Longtime Alaskan Bob Penney, a sportfishing activist and real estate developer who had close ties with some of the state’s most prominent politicians, died Tuesday at the age of 90.
Penney owned Penco Properties, a real estate brokerage company in Anchorage, but his lifelong passion was protecting the Kenai River to ensure it would host salmon for future generations, friends and family said.
“Few people realize this, if you don’t protect the habitat, if you don’t have a place for the fish to live, there’s no fish,” Penney said in a video about the river and Penney’s efforts, provided by the family Tuesday.
Penney was also a top Republican donor to leading Alaska politicians he called friends — including the late GOP Sen. Ted Stevens and, in more recent years, Republican Sen. Lisa Murkowski — and sometimes got entangled in their controversies.
Also, his efforts to protect the Kenai kings often put him at odds with commercial fishing interests, including a decade ago when Penney led a failed effort to ban setnet fishing in Cook Inlet.
“Bob was a titan,” the Penney family said in a prepared statement Tuesday. “Everything he did was for the betterment of his family and the state of Alaska.”
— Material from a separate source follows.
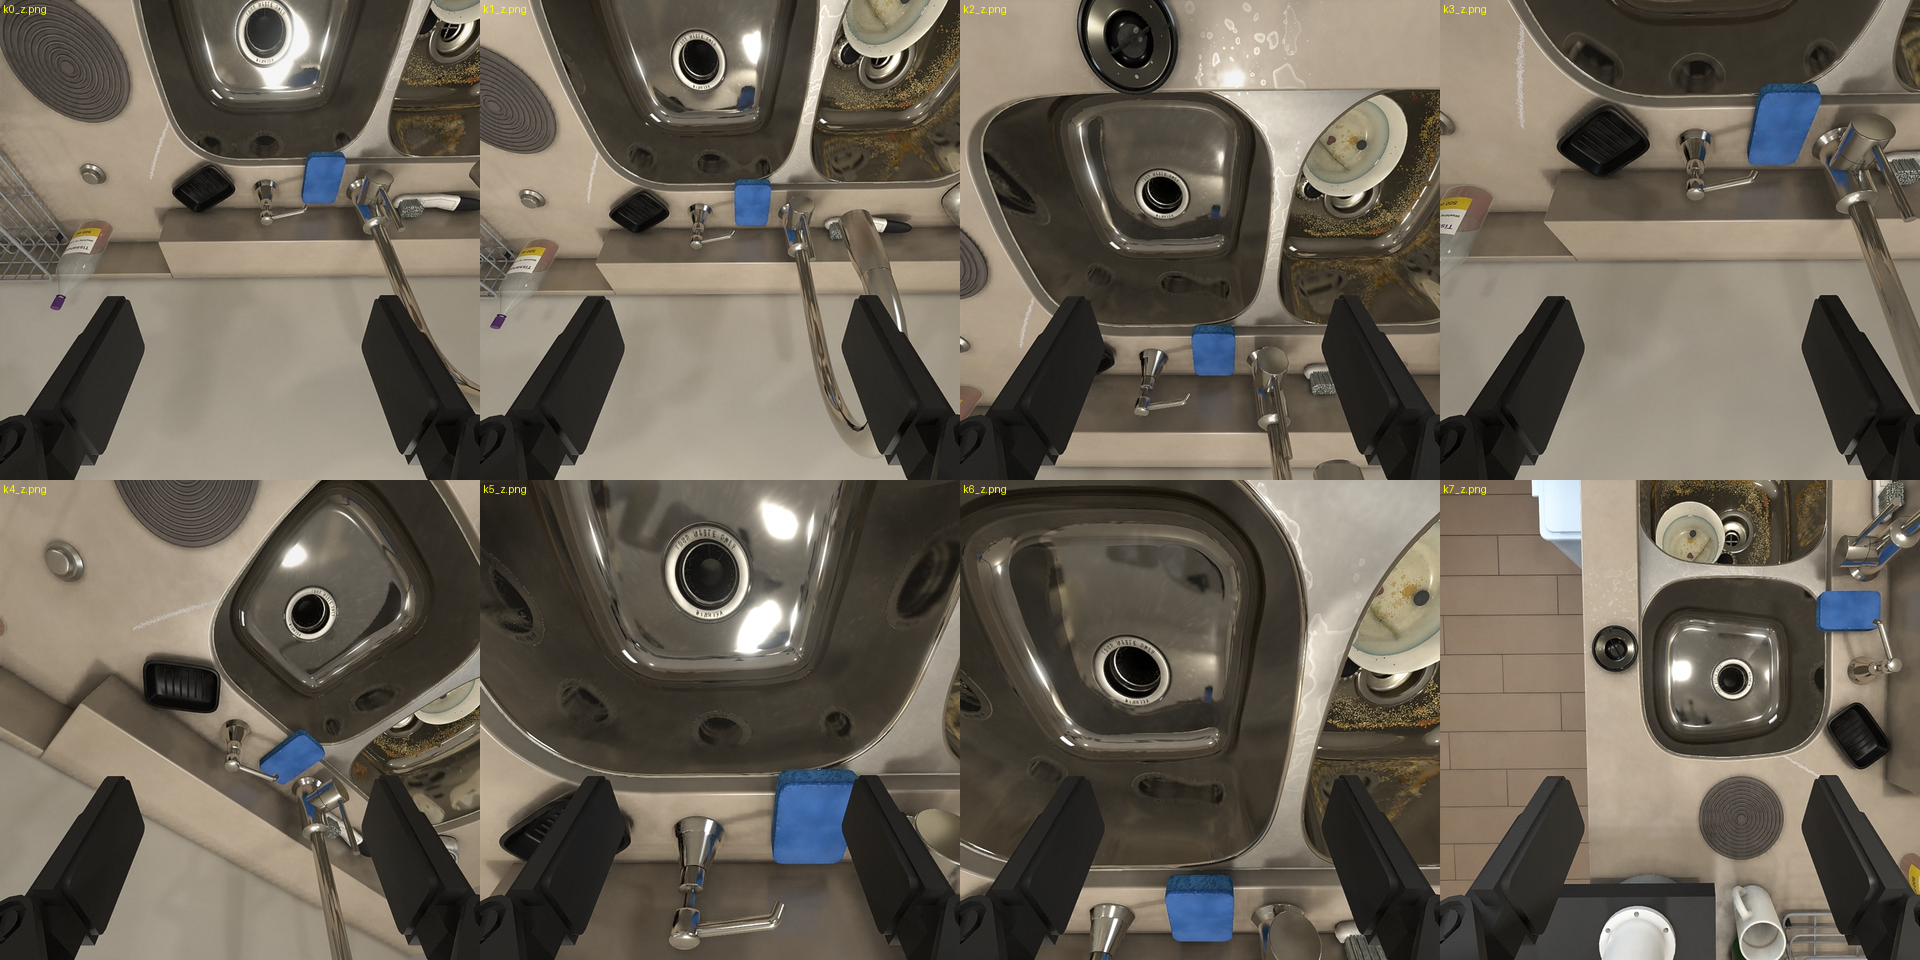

His son, Henry Penney, said in an interview Wednesday that his father passed away in Indian Wells, California. Penney lived there with his wife, Jeannie, in winter, when they weren’t at their summer home along the river in Soldotna, Henry Penney said.
Penney in the 1980s founded the Kenai River Sportfishing Association, which hosted a sportfishing classic that raised money for fish habitat and drew members of Congress, corporate executives and other VIPs to Alaska each summer.
Henry and others said Penney’s legacy is defined by his efforts to protect the river’s habitat, including educational outreach and building grid boardwalks that prevent fishermen from trampling on grass beds important to salmon survival.
“Today Alaska lost a strong civic leader, the Kenai River lost a fierce protector, and my family and I lost a dear friend as Bob Penney passed after 90 years of a life well lived,” Murkowski said in a social media post Tuesday.
Murkowski said Penney helped create the Resource Development Council, an industry advocacy group, and the Mayor’s Charity Ball.
Alaska Republican Sen. Dan Sullivan also posted a remembrance of Penney on social media on Tuesday, saying, “Penney brought energy, passion and determination to everything he did.”
On Wednesday Rep. Craig Johnson, an Anchorage Republican, asked for a moment of silence for Penney on the House floor.
“I’ve never had a correspondence with him when he didn’t say — he closed it with ‘remember the fish,’ ” Johnson said. “That’s what he cared about. He cared a little more about sports fishing than commercial, but that’s to be said.”
“So we lost what I believe was a great Alaskan and a good friend,” Johnson said.
Penney was no stranger to controversy. In 2007, he sold Kenai riverfront land next door to his own property to Murkowski, leading to accusations that she got a sweetheart deal at a reduced price from a family friend. Murkowski denied wrongdoing and sold the land back to Penney.
That same year, Penney appeared before a federal grand jury in a corruption case involving Sen. Ted Stevens. Charges that Stevens took excessive gifts from supporters and didn’t report them as required by federal law involved some gifts that had been provided by Penney, like a stained glass window. Stevens was found guilty but the corruption charges were later thrown out due to prosecutorial misconduct in the case.
In recent years, Penney was a primary contributor to the winning bids by Gov. Mike Dunleavy for two straight terms, with Penney providing hundreds of thousands of dollars in contributions.
Penney was born in Oregon shortly after the start of the Great Depression, his family said. He moved to Alaska in 1951 to manage a lumberyard in Anchorage and later sold trailers for a private company.
By the end of that decade, he’d launched his own business. Penney Trailer Sales in 1959 sold used mobile homes, and later RVs and remote construction camps amid a time of growth in Alaska, buoyed by the oil industry. Penney helped develop a tract of land east of downtown Anchorage that includes the Northway Mall.
“Capitalizing on opportunities in the real estate market, Mr. Penney expanded to real estate investments and development through various partnerships and joint ventures,” the statement from his family said.
His development portfolio included residential projects, mobile home parks, commercial and retail properties in several western states and Mexico, his family said.
Penney is survived by his wife, four grown children, 10 grandchildren and seven great-grandchildren, his family said.